Technical Excellence Contributor
Believe it or not, that’s actually the idea. Bonus if you do castle projects too. I basically need another me without a job who wants to have my personal projects as a job.

For those that know me/have met me, this is not anywhere near as weird as it may sound. 🤣
With current advances in medical cloning and organic 3d printing….
 

pfshoen

Well-known member
Range Rover Classics are not cheap. A nice 95 is NAS defender money. G-wagens are down a lot, but the entire car market is going down.

Land Rover can’t compete globally in the utility segment and really hasn’t since the defender went up market in the 90s. UK it’s a man with a van, US has pick ups (and vans), ROW (absent some legacy contracts with UK commonwealth militaries and NGO) runs Toyotas and Kei vehicles, China has its domestic vehicles, and yes, you could still buy a relatively utilitarian defender until near the end of production, but it was a niche vehicle.
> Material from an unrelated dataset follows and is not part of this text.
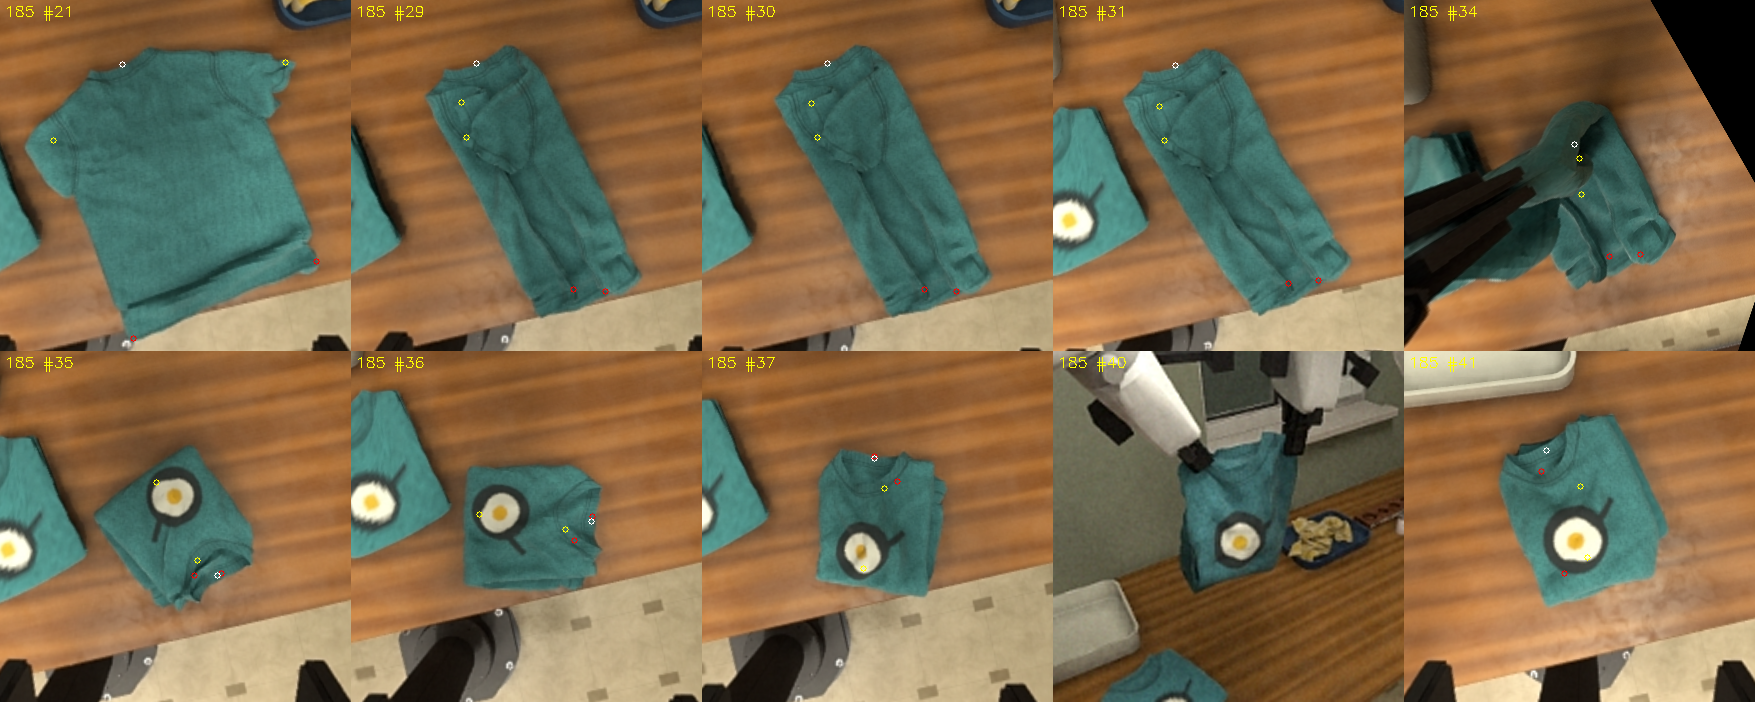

The new defender, ya, you can buy a stripped down van model with rubber floors, but it’s 2x the cost of an actual utility vehicle.
Pricing I see puts an NAS approx 2-3x a comparable LWB RR.
Land Rover made a decision not to compete in part of the utility market they had dominated into the 2000's.
 

pfshoen

Well-known member
That's basically what Land Rover is doing now, except the RR and Disco have been moved farther upmarket too. I prefer Defenders to stay utilitarian. I love how they were available in so many different configurations to suit actual work, on the farm, industry, military, etc. Now they are just people movers like all the other boring SUVs.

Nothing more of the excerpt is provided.